There was no more from the speaker. A confused babble broke out in the bomb-bay. The Sergeant fiddled with his dials frantically, spinning across wavelengths, trying to find a word. The confusion ceased when the speaker rattled again, seeming hours later.

"Uh, hello, Control, this is Red Three, do you read me?" One of the fighter flight.

"Rog, Red Three, go ahead," came Control's voice from below.

"Uh, Control, I have a flash and smoke cloud on a bearing of three-seven degrees."

"Red Three, what altitude? What altitude?"

"None," said the fighter pilot. "On the deck."

After a moment, Johnny climbed unsteadily to his feet in the midst of a booming silence. He made his way back along the catwalk to the head, where he retched violently until the tears came to his eyes.


Three weeks later, Johnny sat in Doctor Lambert's office.
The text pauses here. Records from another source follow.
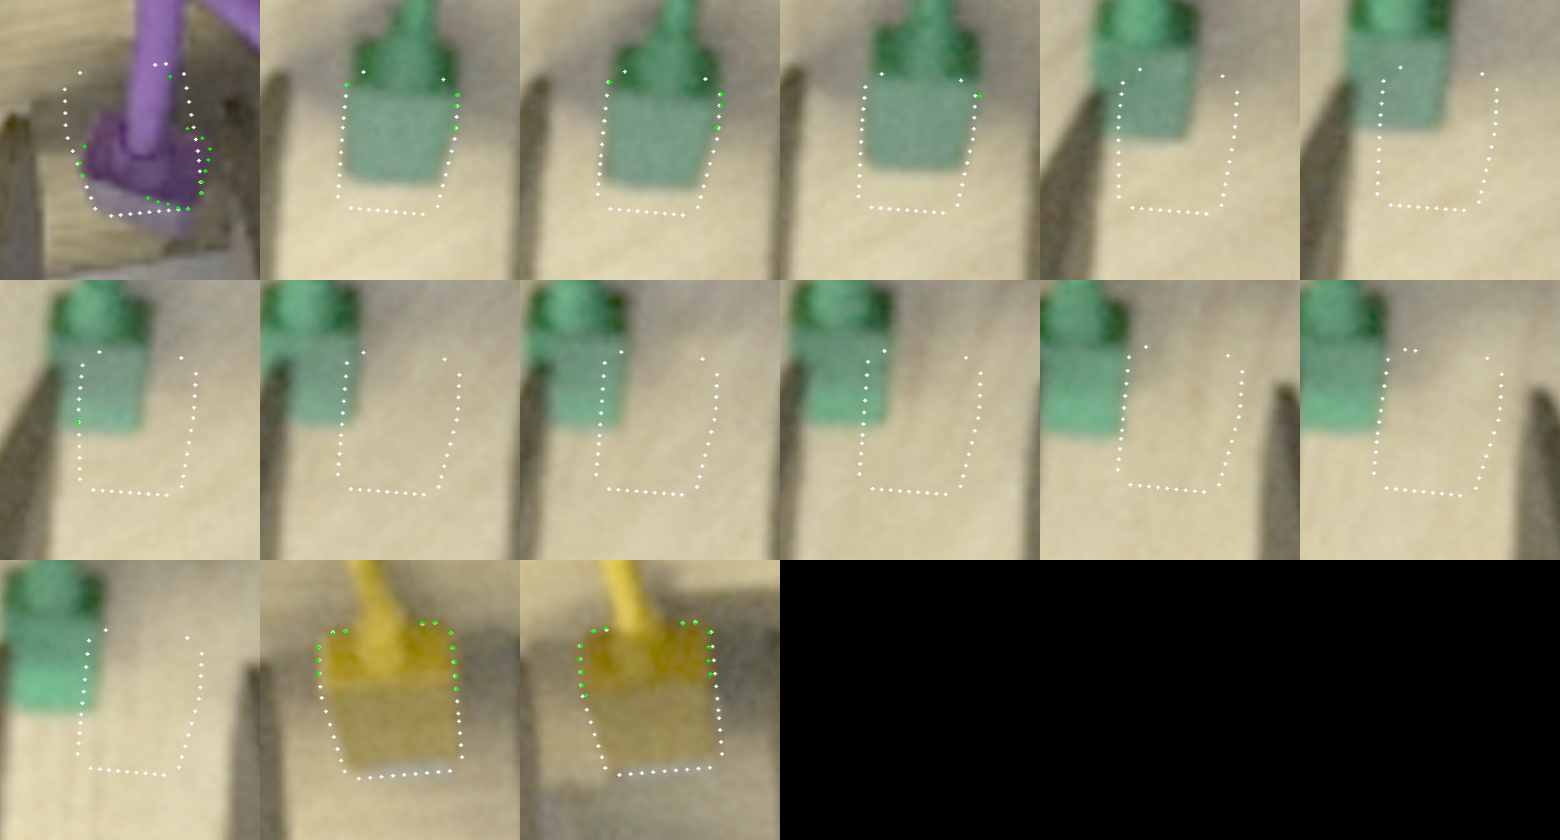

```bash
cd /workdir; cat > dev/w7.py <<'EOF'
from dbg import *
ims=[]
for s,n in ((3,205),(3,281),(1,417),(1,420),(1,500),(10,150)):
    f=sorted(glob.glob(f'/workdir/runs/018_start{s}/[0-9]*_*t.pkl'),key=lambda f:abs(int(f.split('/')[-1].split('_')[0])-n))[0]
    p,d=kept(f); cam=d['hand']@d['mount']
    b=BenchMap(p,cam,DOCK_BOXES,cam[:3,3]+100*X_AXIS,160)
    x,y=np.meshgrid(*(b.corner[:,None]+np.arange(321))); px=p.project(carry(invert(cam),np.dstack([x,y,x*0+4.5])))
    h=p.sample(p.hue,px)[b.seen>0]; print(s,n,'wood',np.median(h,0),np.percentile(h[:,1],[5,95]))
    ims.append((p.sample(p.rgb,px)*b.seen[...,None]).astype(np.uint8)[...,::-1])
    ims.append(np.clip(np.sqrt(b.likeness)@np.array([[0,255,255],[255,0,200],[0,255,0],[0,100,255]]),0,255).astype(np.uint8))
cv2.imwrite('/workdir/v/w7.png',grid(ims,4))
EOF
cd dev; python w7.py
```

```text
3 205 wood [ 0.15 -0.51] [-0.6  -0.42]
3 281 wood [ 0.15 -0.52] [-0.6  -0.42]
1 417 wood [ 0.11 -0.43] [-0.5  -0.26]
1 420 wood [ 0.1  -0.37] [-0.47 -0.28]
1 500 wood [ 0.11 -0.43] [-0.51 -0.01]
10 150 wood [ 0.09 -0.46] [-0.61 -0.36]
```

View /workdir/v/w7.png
He watched the lean, graying psychologist turn off the tape recorder, watched him methodically tamp tobacco in his pipe.

"That's all she wrote, Johnny," said Lambert, finally. "That recording of Mitch's voice is just about all we have. The Ship was under full power when it hit. There wasn't much left."

Johnny looked absently out the window at the gleaming needle of Ship II beside the flimsy-looking gantry. Full power was a lot of power.

The psychologist followed Johnny's eyes. "Beautiful," he said, and the word brought to Johnny's mind the wide-eyed pale face of Mitch's wife, staring at him.

"That Ship is the best we can make her," Lambert said. "Engineering is as certain as they can be that there was no structural failure on Ship I."

"So?" Johnny said, still staring at the Ship. Even at this distance, he could almost believe he could see his own lean face reflected in the shining metal.

"So we look somewhere else for the cause of failure," said Lambert.

"Where?" said Johnny. He turned back, saw that the psychologist was putting a new reel on the tape recorder.

"The weak link in the control system," Lambert said.

"There weren't any."

"One."

"What?"

"Mitch Campbell."

Johnny stood, angry. "Mitch was good. Damn good."

The psychologist looked up, and his eyes were tired. "I know it," he said calmly. "Listen to this." He started the machine playing the new tape.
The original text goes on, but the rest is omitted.